NSW Waratahs coach Rob Penney has fired a warning shot at New Zealand Rugby (NZR) to weigh the importance of trans-Tasman relations when considering a new competition to replace Super Rugby.
Penney said Kiwi rugby bosses would pay a hefty price if they tried to play hard ball over the number of Australian teams in whatever format the competition took from 2021 onwards.
NZR chief executive Mark Robinson hit out at Australian media reports that his board was split over two possible preferred models – an open-border split of five New Zealand and five Australian franchises; or an eight-team competition featuring five from NZ, just two from Australia and one from the Pacific.

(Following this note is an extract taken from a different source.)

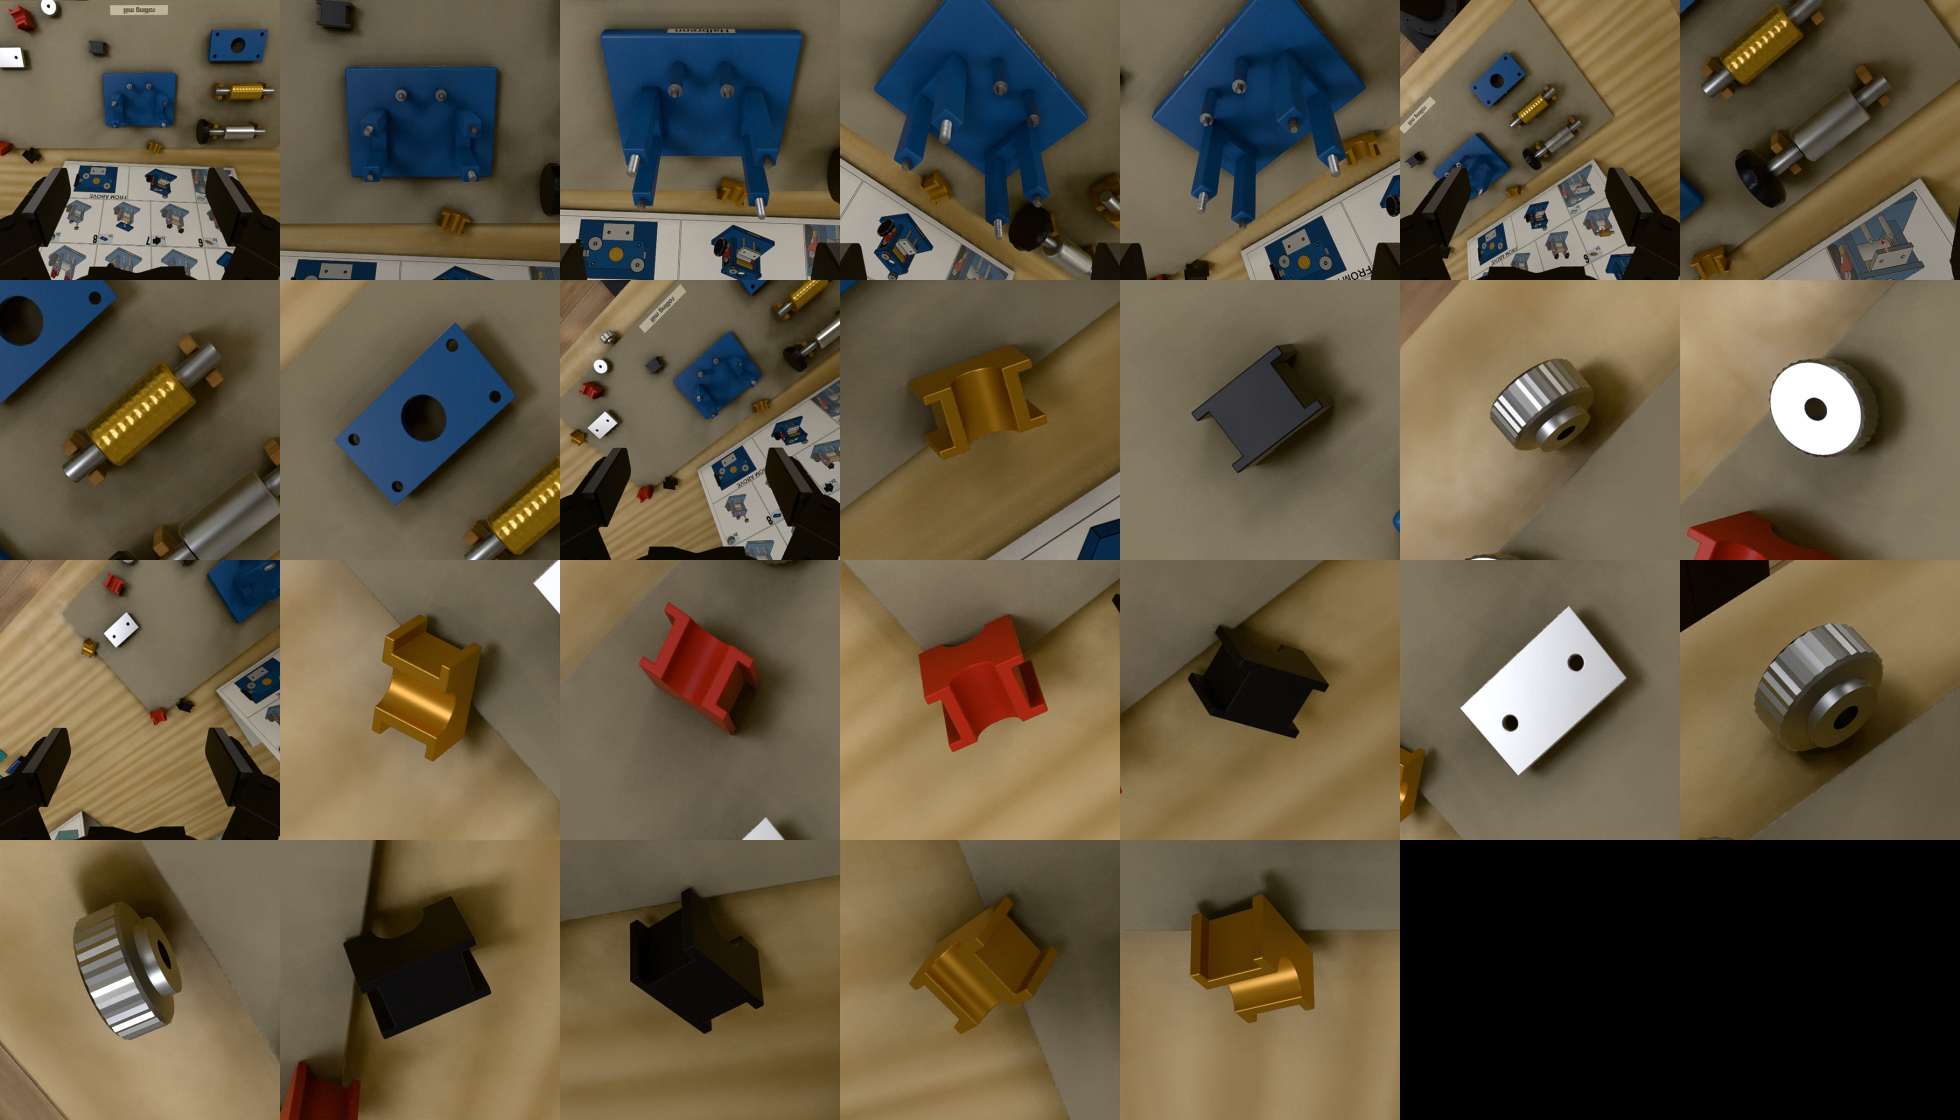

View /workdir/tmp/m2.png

A Sydney Morning Herald report said Rugby Australia (RA) was poised to reject any proposal featuring three or less Australian teams and would set about creating its own competition, potentially inviting offshore players.
Robinson responded that he hadn’t received any steer on RA’s preference from counterpart Rob Clarke on Thursday in a meeting.
New Zealander Penney said it was obvious neither country would benefit long term from continuing with the internal Super Rugby competitions which had been launched this year in response to COVID-19.
“Isolation is probably not the ideal scenario for anyone but, if New Zealand want to do that – at their own peril,” he said.
“If New Zealand don’t get positive around the relationship they have with Australia, that is their loss.
“They probably see themselves in a powerful bubble, which they have done for a number of years – so be it. We’ll create one (competition) here and then they’ll come knocking, I’m sure.”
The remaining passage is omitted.